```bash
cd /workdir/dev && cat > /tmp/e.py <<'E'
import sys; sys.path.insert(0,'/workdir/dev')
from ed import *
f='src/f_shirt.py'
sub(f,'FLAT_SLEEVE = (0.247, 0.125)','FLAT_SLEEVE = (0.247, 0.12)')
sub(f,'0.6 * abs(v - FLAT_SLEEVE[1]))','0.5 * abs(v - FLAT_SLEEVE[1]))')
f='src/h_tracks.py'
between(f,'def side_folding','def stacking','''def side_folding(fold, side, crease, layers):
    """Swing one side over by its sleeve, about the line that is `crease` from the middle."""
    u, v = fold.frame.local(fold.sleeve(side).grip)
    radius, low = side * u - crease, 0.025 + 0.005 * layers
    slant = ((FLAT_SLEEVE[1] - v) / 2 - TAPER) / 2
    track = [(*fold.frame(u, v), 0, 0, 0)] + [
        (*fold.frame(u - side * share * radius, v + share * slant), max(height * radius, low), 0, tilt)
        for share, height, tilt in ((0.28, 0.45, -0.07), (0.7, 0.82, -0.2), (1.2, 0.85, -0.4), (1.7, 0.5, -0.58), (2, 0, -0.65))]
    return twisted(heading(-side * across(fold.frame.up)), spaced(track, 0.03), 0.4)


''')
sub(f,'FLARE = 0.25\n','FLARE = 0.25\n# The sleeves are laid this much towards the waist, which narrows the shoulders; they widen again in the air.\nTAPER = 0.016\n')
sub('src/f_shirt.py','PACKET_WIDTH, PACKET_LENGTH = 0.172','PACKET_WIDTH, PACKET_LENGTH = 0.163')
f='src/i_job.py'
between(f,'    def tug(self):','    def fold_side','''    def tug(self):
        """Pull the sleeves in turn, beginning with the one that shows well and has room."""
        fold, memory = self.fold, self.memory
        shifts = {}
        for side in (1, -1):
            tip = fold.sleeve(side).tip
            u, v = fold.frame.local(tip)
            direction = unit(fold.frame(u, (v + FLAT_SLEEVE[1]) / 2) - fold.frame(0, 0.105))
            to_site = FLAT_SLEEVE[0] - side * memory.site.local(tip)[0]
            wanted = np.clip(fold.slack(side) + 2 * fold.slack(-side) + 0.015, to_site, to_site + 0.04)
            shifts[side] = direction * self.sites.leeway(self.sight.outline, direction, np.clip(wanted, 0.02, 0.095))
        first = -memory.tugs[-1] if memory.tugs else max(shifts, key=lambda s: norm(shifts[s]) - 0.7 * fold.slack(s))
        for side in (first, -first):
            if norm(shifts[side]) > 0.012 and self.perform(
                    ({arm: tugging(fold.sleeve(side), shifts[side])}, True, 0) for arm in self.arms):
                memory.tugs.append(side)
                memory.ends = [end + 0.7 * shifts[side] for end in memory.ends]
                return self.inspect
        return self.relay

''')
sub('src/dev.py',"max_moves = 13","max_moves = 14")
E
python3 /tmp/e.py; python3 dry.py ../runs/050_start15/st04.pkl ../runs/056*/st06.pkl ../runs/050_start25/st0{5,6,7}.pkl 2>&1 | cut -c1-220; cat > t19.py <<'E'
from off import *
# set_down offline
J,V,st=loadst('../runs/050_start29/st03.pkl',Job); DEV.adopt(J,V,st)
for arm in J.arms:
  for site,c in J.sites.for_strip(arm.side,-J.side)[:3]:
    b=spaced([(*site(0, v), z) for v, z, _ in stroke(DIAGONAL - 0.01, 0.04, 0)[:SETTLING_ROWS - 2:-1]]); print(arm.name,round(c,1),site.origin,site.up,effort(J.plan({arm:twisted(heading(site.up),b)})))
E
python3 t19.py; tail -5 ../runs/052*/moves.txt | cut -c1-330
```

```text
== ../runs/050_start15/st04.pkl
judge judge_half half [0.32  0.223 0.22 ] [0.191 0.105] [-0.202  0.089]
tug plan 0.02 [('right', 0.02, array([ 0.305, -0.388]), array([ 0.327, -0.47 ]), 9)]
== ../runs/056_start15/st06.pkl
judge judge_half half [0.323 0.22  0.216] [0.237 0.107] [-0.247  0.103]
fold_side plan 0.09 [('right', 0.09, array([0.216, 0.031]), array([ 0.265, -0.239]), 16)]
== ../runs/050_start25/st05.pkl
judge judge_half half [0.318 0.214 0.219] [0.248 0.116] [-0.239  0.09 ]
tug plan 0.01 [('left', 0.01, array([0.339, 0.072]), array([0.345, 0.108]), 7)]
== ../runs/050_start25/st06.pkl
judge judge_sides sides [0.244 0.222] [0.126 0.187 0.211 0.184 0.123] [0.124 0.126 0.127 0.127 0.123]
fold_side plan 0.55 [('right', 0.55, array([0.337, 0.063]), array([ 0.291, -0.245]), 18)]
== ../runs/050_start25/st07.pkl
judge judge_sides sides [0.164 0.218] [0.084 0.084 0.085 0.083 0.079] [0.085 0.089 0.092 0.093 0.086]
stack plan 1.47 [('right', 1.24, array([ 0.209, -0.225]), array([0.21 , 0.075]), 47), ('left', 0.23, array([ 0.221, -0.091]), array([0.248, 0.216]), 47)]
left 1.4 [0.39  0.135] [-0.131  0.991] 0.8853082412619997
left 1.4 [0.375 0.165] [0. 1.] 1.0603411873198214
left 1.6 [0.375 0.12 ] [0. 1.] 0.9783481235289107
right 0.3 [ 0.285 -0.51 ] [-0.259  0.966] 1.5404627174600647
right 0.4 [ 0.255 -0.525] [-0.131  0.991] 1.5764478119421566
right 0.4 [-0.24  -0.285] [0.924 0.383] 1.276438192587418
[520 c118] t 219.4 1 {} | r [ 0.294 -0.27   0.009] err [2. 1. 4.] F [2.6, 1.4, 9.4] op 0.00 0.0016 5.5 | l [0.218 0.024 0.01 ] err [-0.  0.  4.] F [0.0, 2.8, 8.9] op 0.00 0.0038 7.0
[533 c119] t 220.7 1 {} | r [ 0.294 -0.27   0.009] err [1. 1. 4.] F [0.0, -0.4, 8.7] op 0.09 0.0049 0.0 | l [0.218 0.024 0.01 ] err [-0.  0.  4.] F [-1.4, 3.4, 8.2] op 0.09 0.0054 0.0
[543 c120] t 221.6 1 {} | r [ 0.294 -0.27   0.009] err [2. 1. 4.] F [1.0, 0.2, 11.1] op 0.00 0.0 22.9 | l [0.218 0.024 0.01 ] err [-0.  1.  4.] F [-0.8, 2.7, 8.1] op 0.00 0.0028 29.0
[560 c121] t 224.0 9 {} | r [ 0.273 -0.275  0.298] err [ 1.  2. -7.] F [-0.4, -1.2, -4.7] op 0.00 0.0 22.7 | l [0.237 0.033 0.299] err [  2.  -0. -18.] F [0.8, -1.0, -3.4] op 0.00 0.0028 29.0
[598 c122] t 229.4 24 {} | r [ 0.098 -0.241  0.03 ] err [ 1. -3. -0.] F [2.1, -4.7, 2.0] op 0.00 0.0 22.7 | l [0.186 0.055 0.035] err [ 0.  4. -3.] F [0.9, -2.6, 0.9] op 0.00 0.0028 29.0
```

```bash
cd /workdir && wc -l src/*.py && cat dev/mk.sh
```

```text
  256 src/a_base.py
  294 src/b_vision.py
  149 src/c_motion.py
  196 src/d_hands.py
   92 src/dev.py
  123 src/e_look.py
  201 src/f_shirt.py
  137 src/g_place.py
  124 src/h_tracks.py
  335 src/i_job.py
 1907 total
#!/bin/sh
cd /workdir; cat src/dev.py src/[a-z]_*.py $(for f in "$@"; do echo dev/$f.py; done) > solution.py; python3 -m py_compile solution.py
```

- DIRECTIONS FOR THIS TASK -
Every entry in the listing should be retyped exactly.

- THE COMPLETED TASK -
```bash
cd /workdir/dev && cat > /tmp/e.py <<'E'
import sys; sys.path.insert(0,'/workdir/dev')
from ed import *
f='src/f_shirt.py'
sub(f,'FLAT_SLEEVE = (0.247, 0.125)','FLAT_SLEEVE = (0.247, 0.12)')
sub(f,'0.6 * abs(v - FLAT_SLEEVE[1]))','0.5 * abs(v - FLAT_SLEEVE[1]))')
f='src/h_tracks.py'
between(f,'def side_folding','def stacking','''def side_folding(fold, side, crease, layers):
    """Swing one side over by its sleeve, about the line that is `crease` from the middle."""
    u, v = fold.frame.local(fold.sleeve(side).grip)
    radius, low = side * u - crease, 0.025 + 0.005 * layers
    slant = ((FLAT_SLEEVE[1] - v) / 2 - TAPER) / 2
    track = [(*fold.frame(u, v), 0, 0, 0)] + [
        (*fold.frame(u - side * share * radius, v + share * slant), max(height * radius, low), 0, tilt)
        for share, height, tilt in ((0.28, 0.45, -0.07), (0.7, 0.82, -0.2), (1.2, 0.85, -0.4), (1.7, 0.5, -0.58), (2, 0, -0.65))]
    return twisted(heading(-side * across(fold.frame.up)), spaced(track, 0.03), 0.4)


''')
sub(f,'FLARE = 0.25\n','FLARE = 0.25\n# The sleeves are laid this much towards the waist, which narrows the shoulders; they widen again in the air.\nTAPER = 0.016\n')
sub('src/f_shirt.py','PACKET_WIDTH, PACKET_LENGTH = 0.172','PACKET_WIDTH, PACKET_LENGTH = 0.163')
f='src/i_job.py'
between(f,'    def tug(self):','    def fold_side','''    def tug(self):
        """Pull the sleeves in turn, beginning with the one that shows well and has room."""
        fold, memory = self.fold, self.memory
        shifts = {}
        for side in (1, -1):
            tip = fold.sleeve(side).tip
            u, v = fold.frame.local(tip)
            direction = unit(fold.frame(u, (v + FLAT_SLEEVE[1]) / 2) - fold.frame(0, 0.105))
            to_site = FLAT_SLEEVE[0] - side * memory.site.local(tip)[0]
            wanted = np.clip(fold.slack(side) + 2 * fold.slack(-side) + 0.015, to_site, to_site + 0.04)
            shifts[side] = direction * self.sites.leeway(self.sight.outline, direction, np.clip(wanted, 0.02, 0.095))
        first = -memory.tugs[-1] if memory.tugs else max(shifts, key=lambda s: norm(shifts[s]) - 0.7 * fold.slack(s))
        for side in (first, -first):
            if norm(shifts[side]) > 0.012 and self.perform(
                    ({arm: tugging(fold.sleeve(side), shifts[side])}, True, 0) for arm in self.arms):
                memory.tugs.append(side)
                memory.ends = [end + 0.7 * shifts[side] for end in memory.ends]
                return self.inspect
        return self.relay

''')
sub('src/dev.py',"max_moves = 13","max_moves = 14")
E
python3 /tmp/e.py; python3 dry.py ../runs/050_start15/st04.pkl ../runs/056*/st06.pkl ../runs/050_start25/st0{5,6,7}.pkl 2>&1 | cut -c1-220; cat > t19.py <<'E'
from off import *
# set_down offline
J,V,st=loadst('../runs/050_start29/st03.pkl',Job); DEV.adopt(J,V,st)
for arm in J.arms:
  for site,c in J.sites.for_strip(arm.side,-J.side)[:3]:
    b=spaced([(*site(0, v), z) for v, z, _ in stroke(DIAGONAL - 0.01, 0.04, 0)[:SETTLING_ROWS - 2:-1]]); print(arm.name,round(c,1),site.origin,site.up,effort(J.plan({arm:twisted(heading(site.up),b)})))
E
python3 t19.py; tail -5 ../runs/052*/moves.txt | cut -c1-330
```

```text
== ../runs/050_start15/st04.pkl
judge judge_half half [0.32  0.223 0.22 ] [0.191 0.105] [-0.202  0.089]
tug plan 0.02 [('right', 0.02, array([ 0.305, -0.388]), array([ 0.327, -0.47 ]), 9)]
== ../runs/056_start15/st06.pkl
judge judge_half half [0.323 0.22  0.216] [0.237 0.107] [-0.247  0.103]
fold_side plan 0.09 [('right', 0.09, array([0.216, 0.031]), array([ 0.265, -0.239]), 16)]
== ../runs/050_start25/st05.pkl
judge judge_half half [0.318 0.214 0.219] [0.248 0.116] [-0.239  0.09 ]
tug plan 0.01 [('left', 0.01, array([0.339, 0.072]), array([0.345, 0.108]), 7)]
== ../runs/050_start25/st06.pkl
judge judge_sides sides [0.244 0.222] [0.126 0.187 0.211 0.184 0.123] [0.124 0.126 0.127 0.127 0.123]
fold_side plan 0.55 [('right', 0.55, array([0.337, 0.063]), array([ 0.291, -0.245]), 18)]
== ../runs/050_start25/st07.pkl
judge judge_sides sides [0.164 0.218] [0.084 0.084 0.085 0.083 0.079] [0.085 0.089 0.092 0.093 0.086]
stack plan 1.47 [('right', 1.24, array([ 0.209, -0.225]), array([0.21 , 0.075]), 47), ('left', 0.23, array([ 0.221, -0.091]), array([0.248, 0.216]), 47)]
left 1.4 [0.39  0.135] [-0.131  0.991] 0.8853082412619997
left 1.4 [0.375 0.165] [0. 1.] 1.0603411873198214
left 1.6 [0.375 0.12 ] [0. 1.] 0.9783481235289107
right 0.3 [ 0.285 -0.51 ] [-0.259  0.966] 1.5404627174600647
right 0.4 [ 0.255 -0.525] [-0.131  0.991] 1.5764478119421566
right 0.4 [-0.24  -0.285] [0.924 0.383] 1.276438192587418
[520 c118] t 219.4 1 {} | r [ 0.294 -0.27   0.009] err [2. 1. 4.] F [2.6, 1.4, 9.4] op 0.00 0.0016 5.5 | l [0.218 0.024 0.01 ] err [-0.  0.  4.] F [0.0, 2.8, 8.9] op 0.00 0.0038 7.0
[533 c119] t 220.7 1 {} | r [ 0.294 -0.27   0.009] err [1. 1. 4.] F [0.0, -0.4, 8.7] op 0.09 0.0049 0.0 | l [0.218 0.024 0.01 ] err [-0.  0.  4.] F [-1.4, 3.4, 8.2] op 0.09 0.0054 0.0
[543 c120] t 221.6 1 {} | r [ 0.294 -0.27   0.009] err [2. 1. 4.] F [1.0, 0.2, 11.1] op 0.00 0.0 22.9 | l [0.218 0.024 0.01 ] err [-0.  1.  4.] F [-0.8, 2.7, 8.1] op 0.00 0.0028 29.0
[560 c121] t 224.0 9 {} | r [ 0.273 -0.275  0.298] err [ 1.  2. -7.] F [-0.4, -1.2, -4.7] op 0.00 0.0 22.7 | l [0.237 0.033 0.299] err [  2.  -0. -18.] F [0.8, -1.0, -3.4] op 0.00 0.0028 29.0
[598 c122] t 229.4 24 {} | r [ 0.098 -0.241  0.03 ] err [ 1. -3. -0.] F [2.1, -4.7, 2.0] op 0.00 0.0 22.7 | l [0.186 0.055 0.035] err [ 0.  4. -3.] F [0.9, -2.6, 0.9] op 0.00 0.0028 29.0
```

```bash
cd /workdir && wc -l src/*.py && cat dev/mk.sh
```

```text
  256 src/a_base.py
  294 src/b_vision.py
  149 src/c_motion.py
  196 src/d_hands.py
   92 src/dev.py
  123 src/e_look.py
  201 src/f_shirt.py
  137 src/g_place.py
  124 src/h_tracks.py
  335 src/i_job.py
 1907 total
#!/bin/sh
cd /workdir; cat src/dev.py src/[a-z]_*.py $(for f in "$@"; do echo dev/$f.py; done) > solution.py; python3 -m py_compile solution.py
```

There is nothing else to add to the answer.